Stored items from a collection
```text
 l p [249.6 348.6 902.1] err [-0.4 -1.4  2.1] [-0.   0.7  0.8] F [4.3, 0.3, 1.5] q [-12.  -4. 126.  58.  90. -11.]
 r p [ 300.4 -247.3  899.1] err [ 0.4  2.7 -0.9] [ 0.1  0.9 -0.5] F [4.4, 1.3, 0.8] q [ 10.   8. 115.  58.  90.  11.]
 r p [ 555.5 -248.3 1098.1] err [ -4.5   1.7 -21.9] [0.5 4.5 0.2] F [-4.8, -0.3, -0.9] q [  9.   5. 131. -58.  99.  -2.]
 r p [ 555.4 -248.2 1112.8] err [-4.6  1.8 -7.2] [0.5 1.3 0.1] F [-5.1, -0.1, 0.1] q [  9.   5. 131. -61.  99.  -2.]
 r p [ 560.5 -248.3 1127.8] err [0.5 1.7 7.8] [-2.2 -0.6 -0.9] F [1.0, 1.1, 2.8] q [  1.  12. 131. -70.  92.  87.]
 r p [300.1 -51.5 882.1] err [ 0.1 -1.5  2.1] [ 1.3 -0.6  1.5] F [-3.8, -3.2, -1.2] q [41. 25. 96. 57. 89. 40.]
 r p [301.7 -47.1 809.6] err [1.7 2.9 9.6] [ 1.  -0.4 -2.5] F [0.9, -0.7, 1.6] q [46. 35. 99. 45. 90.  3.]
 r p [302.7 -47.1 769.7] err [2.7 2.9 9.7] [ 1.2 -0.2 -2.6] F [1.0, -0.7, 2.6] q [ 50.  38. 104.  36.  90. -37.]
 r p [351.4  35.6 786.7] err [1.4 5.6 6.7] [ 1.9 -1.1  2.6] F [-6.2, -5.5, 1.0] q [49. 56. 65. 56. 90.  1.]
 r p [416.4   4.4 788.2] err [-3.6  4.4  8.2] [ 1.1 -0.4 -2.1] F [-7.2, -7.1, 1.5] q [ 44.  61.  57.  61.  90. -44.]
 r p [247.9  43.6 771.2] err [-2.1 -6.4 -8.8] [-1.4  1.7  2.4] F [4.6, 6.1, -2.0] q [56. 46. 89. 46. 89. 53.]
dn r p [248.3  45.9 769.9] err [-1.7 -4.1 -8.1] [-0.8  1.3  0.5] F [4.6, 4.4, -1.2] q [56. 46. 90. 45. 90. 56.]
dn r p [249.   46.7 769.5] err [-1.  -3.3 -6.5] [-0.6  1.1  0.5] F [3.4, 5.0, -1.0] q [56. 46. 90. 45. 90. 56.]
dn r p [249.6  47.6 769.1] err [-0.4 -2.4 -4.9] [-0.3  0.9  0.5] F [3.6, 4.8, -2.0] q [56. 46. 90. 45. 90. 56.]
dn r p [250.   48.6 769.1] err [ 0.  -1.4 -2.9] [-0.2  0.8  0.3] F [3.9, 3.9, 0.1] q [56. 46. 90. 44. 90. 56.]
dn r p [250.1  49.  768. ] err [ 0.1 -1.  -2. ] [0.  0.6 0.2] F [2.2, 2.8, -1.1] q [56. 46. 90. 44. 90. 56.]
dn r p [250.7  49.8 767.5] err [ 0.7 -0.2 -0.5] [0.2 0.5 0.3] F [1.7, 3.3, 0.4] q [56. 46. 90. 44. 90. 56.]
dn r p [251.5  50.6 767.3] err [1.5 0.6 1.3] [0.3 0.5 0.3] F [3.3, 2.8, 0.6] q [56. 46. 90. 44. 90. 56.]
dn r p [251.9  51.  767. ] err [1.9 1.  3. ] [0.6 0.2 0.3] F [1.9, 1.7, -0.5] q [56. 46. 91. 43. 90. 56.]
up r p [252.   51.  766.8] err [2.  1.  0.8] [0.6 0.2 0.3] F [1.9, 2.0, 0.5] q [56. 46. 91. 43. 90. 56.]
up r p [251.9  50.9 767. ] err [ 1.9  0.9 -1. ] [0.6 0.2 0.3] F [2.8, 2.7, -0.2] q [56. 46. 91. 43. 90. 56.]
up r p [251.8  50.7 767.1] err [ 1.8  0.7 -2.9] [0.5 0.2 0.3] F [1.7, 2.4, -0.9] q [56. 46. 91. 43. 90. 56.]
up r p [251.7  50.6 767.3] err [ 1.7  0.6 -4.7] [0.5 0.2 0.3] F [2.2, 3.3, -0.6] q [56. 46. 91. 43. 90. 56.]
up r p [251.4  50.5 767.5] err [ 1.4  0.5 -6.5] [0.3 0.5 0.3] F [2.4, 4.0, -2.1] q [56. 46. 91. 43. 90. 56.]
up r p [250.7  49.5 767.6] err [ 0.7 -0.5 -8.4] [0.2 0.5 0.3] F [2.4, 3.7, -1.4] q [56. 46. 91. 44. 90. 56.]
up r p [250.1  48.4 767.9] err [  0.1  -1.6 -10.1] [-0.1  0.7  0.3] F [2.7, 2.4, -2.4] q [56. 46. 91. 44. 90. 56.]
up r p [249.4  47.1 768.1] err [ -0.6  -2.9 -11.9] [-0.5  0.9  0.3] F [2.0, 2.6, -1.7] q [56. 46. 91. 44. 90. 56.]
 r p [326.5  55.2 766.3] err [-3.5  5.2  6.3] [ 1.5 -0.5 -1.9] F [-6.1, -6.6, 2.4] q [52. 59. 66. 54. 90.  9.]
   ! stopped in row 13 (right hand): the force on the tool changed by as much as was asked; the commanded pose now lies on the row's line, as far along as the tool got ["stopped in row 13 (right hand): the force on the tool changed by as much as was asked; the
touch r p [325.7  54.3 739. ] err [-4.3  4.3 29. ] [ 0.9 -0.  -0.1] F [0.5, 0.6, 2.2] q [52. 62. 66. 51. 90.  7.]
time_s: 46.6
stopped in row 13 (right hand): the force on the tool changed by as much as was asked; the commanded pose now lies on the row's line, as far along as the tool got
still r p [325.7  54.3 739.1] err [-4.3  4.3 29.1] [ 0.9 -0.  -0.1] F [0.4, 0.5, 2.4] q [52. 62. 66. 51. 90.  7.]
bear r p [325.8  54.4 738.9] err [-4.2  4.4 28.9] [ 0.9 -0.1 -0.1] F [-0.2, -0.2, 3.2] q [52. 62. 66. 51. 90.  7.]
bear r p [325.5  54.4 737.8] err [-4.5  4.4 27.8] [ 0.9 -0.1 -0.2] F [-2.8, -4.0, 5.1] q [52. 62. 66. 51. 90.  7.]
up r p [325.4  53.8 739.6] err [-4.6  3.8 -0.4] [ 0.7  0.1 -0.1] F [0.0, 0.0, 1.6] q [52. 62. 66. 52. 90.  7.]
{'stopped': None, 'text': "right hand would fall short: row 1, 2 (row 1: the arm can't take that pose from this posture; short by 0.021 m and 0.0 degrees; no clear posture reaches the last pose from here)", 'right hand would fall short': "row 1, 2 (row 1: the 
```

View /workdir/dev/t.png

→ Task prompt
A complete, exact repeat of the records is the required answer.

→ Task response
```text
 l p [249.6 348.6 902.1] err [-0.4 -1.4  2.1] [-0.   0.7  0.8] F [4.3, 0.3, 1.5] q [-12.  -4. 126.  58.  90. -11.]
 r p [ 300.4 -247.3  899.1] err [ 0.4  2.7 -0.9] [ 0.1  0.9 -0.5] F [4.4, 1.3, 0.8] q [ 10.   8. 115.  58.  90.  11.]
 r p [ 555.5 -248.3 1098.1] err [ -4.5   1.7 -21.9] [0.5 4.5 0.2] F [-4.8, -0.3, -0.9] q [  9.   5. 131. -58.  99.  -2.]
 r p [ 555.4 -248.2 1112.8] err [-4.6  1.8 -7.2] [0.5 1.3 0.1] F [-5.1, -0.1, 0.1] q [  9.   5. 131. -61.  99.  -2.]
 r p [ 560.5 -248.3 1127.8] err [0.5 1.7 7.8] [-2.2 -0.6 -0.9] F [1.0, 1.1, 2.8] q [  1.  12. 131. -70.  92.  87.]
 r p [300.1 -51.5 882.1] err [ 0.1 -1.5  2.1] [ 1.3 -0.6  1.5] F [-3.8, -3.2, -1.2] q [41. 25. 96. 57. 89. 40.]
 r p [301.7 -47.1 809.6] err [1.7 2.9 9.6] [ 1.  -0.4 -2.5] F [0.9, -0.7, 1.6] q [46. 35. 99. 45. 90.  3.]
 r p [302.7 -47.1 769.7] err [2.7 2.9 9.7] [ 1.2 -0.2 -2.6] F [1.0, -0.7, 2.6] q [ 50.  38. 104.  36.  90. -37.]
 r p [351.4  35.6 786.7] err [1.4 5.6 6.7] [ 1.9 -1.1  2.6] F [-6.2, -5.5, 1.0] q [49. 56. 65. 56. 90.  1.]
 r p [416.4   4.4 788.2] err [-3.6  4.4  8.2] [ 1.1 -0.4 -2.1] F [-7.2, -7.1, 1.5] q [ 44.  61.  57.  61.  90. -44.]
 r p [247.9  43.6 771.2] err [-2.1 -6.4 -8.8] [-1.4  1.7  2.4] F [4.6, 6.1, -2.0] q [56. 46. 89. 46. 89. 53.]
dn r p [248.3  45.9 769.9] err [-1.7 -4.1 -8.1] [-0.8  1.3  0.5] F [4.6, 4.4, -1.2] q [56. 46. 90. 45. 90. 56.]
dn r p [249.   46.7 769.5] err [-1.  -3.3 -6.5] [-0.6  1.1  0.5] F [3.4, 5.0, -1.0] q [56. 46. 90. 45. 90. 56.]
dn r p [249.6  47.6 769.1] err [-0.4 -2.4 -4.9] [-0.3  0.9  0.5] F [3.6, 4.8, -2.0] q [56. 46. 90. 45. 90. 56.]
dn r p [250.   48.6 769.1] err [ 0.  -1.4 -2.9] [-0.2  0.8  0.3] F [3.9, 3.9, 0.1] q [56. 46. 90. 44. 90. 56.]
dn r p [250.1  49.  768. ] err [ 0.1 -1.  -2. ] [0.  0.6 0.2] F [2.2, 2.8, -1.1] q [56. 46. 90. 44. 90. 56.]
dn r p [250.7  49.8 767.5] err [ 0.7 -0.2 -0.5] [0.2 0.5 0.3] F [1.7, 3.3, 0.4] q [56. 46. 90. 44. 90. 56.]
dn r p [251.5  50.6 767.3] err [1.5 0.6 1.3] [0.3 0.5 0.3] F [3.3, 2.8, 0.6] q [56. 46. 90. 44. 90. 56.]
dn r p [251.9  51.  767. ] err [1.9 1.  3. ] [0.6 0.2 0.3] F [1.9, 1.7, -0.5] q [56. 46. 91. 43. 90. 56.]
up r p [252.   51.  766.8] err [2.  1.  0.8] [0.6 0.2 0.3] F [1.9, 2.0, 0.5] q [56. 46. 91. 43. 90. 56.]
up r p [251.9  50.9 767. ] err [ 1.9  0.9 -1. ] [0.6 0.2 0.3] F [2.8, 2.7, -0.2] q [56. 46. 91. 43. 90. 56.]
up r p [251.8  50.7 767.1] err [ 1.8  0.7 -2.9] [0.5 0.2 0.3] F [1.7, 2.4, -0.9] q [56. 46. 91. 43. 90. 56.]
up r p [251.7  50.6 767.3] err [ 1.7  0.6 -4.7] [0.5 0.2 0.3] F [2.2, 3.3, -0.6] q [56. 46. 91. 43. 90. 56.]
up r p [251.4  50.5 767.5] err [ 1.4  0.5 -6.5] [0.3 0.5 0.3] F [2.4, 4.0, -2.1] q [56. 46. 91. 43. 90. 56.]
up r p [250.7  49.5 767.6] err [ 0.7 -0.5 -8.4] [0.2 0.5 0.3] F [2.4, 3.7, -1.4] q [56. 46. 91. 44. 90. 56.]
up r p [250.1  48.4 767.9] err [  0.1  -1.6 -10.1] [-0.1  0.7  0.3] F [2.7, 2.4, -2.4] q [56. 46. 91. 44. 90. 56.]
up r p [249.4  47.1 768.1] err [ -0.6  -2.9 -11.9] [-0.5  0.9  0.3] F [2.0, 2.6, -1.7] q [56. 46. 91. 44. 90. 56.]
 r p [326.5  55.2 766.3] err [-3.5  5.2  6.3] [ 1.5 -0.5 -1.9] F [-6.1, -6.6, 2.4] q [52. 59. 66. 54. 90.  9.]
   ! stopped in row 13 (right hand): the force on the tool changed by as much as was asked; the commanded pose now lies on the row's line, as far along as the tool got ["stopped in row 13 (right hand): the force on the tool changed by as much as was asked; the
touch r p [325.7  54.3 739. ] err [-4.3  4.3 29. ] [ 0.9 -0.  -0.1] F [0.5, 0.6, 2.2] q [52. 62. 66. 51. 90.  7.]
time_s: 46.6
stopped in row 13 (right hand): the force on the tool changed by as much as was asked; the commanded pose now lies on the row's line, as far along as the tool got
still r p [325.7  54.3 739.1] err [-4.3  4.3 29.1] [ 0.9 -0.  -0.1] F [0.4, 0.5, 2.4] q [52. 62. 66. 51. 90.  7.]
bear r p [325.8  54.4 738.9] err [-4.2  4.4 28.9] [ 0.9 -0.1 -0.1] F [-0.2, -0.2, 3.2] q [52. 62. 66. 51. 90.  7.]
bear r p [325.5  54.4 737.8] err [-4.5  4.4 27.8] [ 0.9 -0.1 -0.2] F [-2.8, -4.0, 5.1] q [52. 62. 66. 51. 90.  7.]
up r p [325.4  53.8 739.6] err [-4.6  3.8 -0.4] [ 0.7  0.1 -0.1] F [0.0, 0.0, 1.6] q [52. 62. 66. 52. 90.  7.]
{'stopped': None, 'text': "right hand would fall short: row 1, 2 (row 1: the arm can't take that pose from this posture; short by 0.021 m and 0.0 degrees; no clear posture reaches the last pose from here)", 'right hand would fall short': "row 1, 2 (row 1: the 
```

View /workdir/dev/t.png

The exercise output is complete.